3 REITs to Buy Hand Over Fist in April
Real estate is one of society’s oldest wealth accumulation tools. There is so much wealth in the world that people will always need it. However, most investors do not have enough funds to invest in real estate on a large scale.
This is where real estate investment trusts, or REITs, can help. This gives investors the flexibility to buy and sell stocks and the passive income that comes with owning real estate.
Here are three fantastic REITs investors should buy directly in April.
Why REITs Make Great Dividend Stocks
REITs buy and lease real estate. They pay no corporate taxes as long as they pay out at least 90% of their profits as dividends to shareholders, which is why they make such good income stocks. Many REITs have dividend yields that are much higher than what you typically find with other companies.
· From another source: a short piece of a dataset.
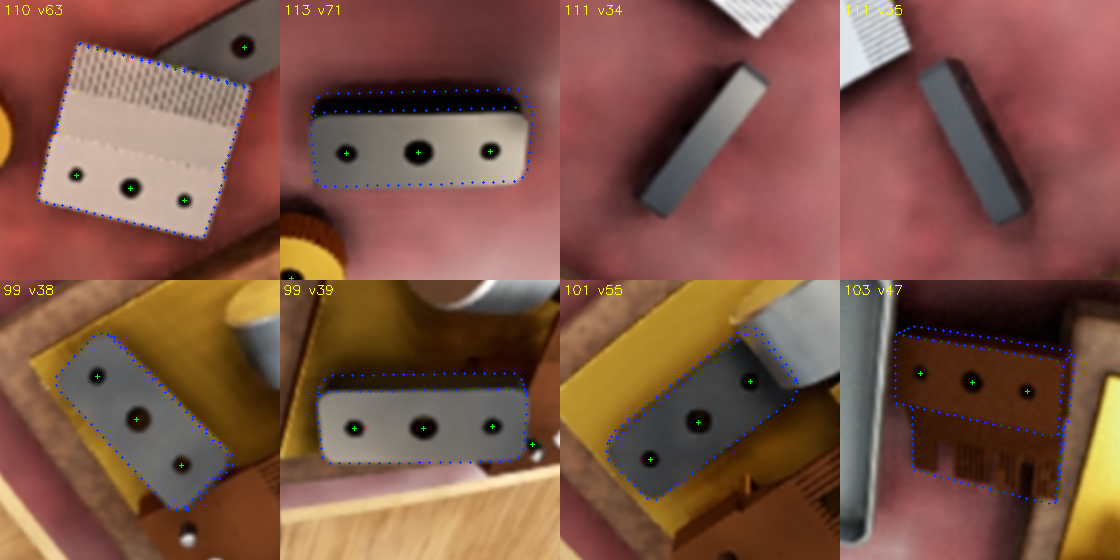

As you can see below, there are different types of real estate. REITs typically stick to what they’re good at, so they typically focus on a specific type of property. Some examples include retail properties, hospitals and healthcare facilities, apartment buildings, and warehouses.
You can build a diverse REIT portfolio and own a variety of property types. Here are three great examples:
1. Leader in logistics real estate
prologue (PLD -1.77%) This is a REIT that focuses on state-of-the-art distribution centers. We lease 1.2 billion square feet of real estate across four continents.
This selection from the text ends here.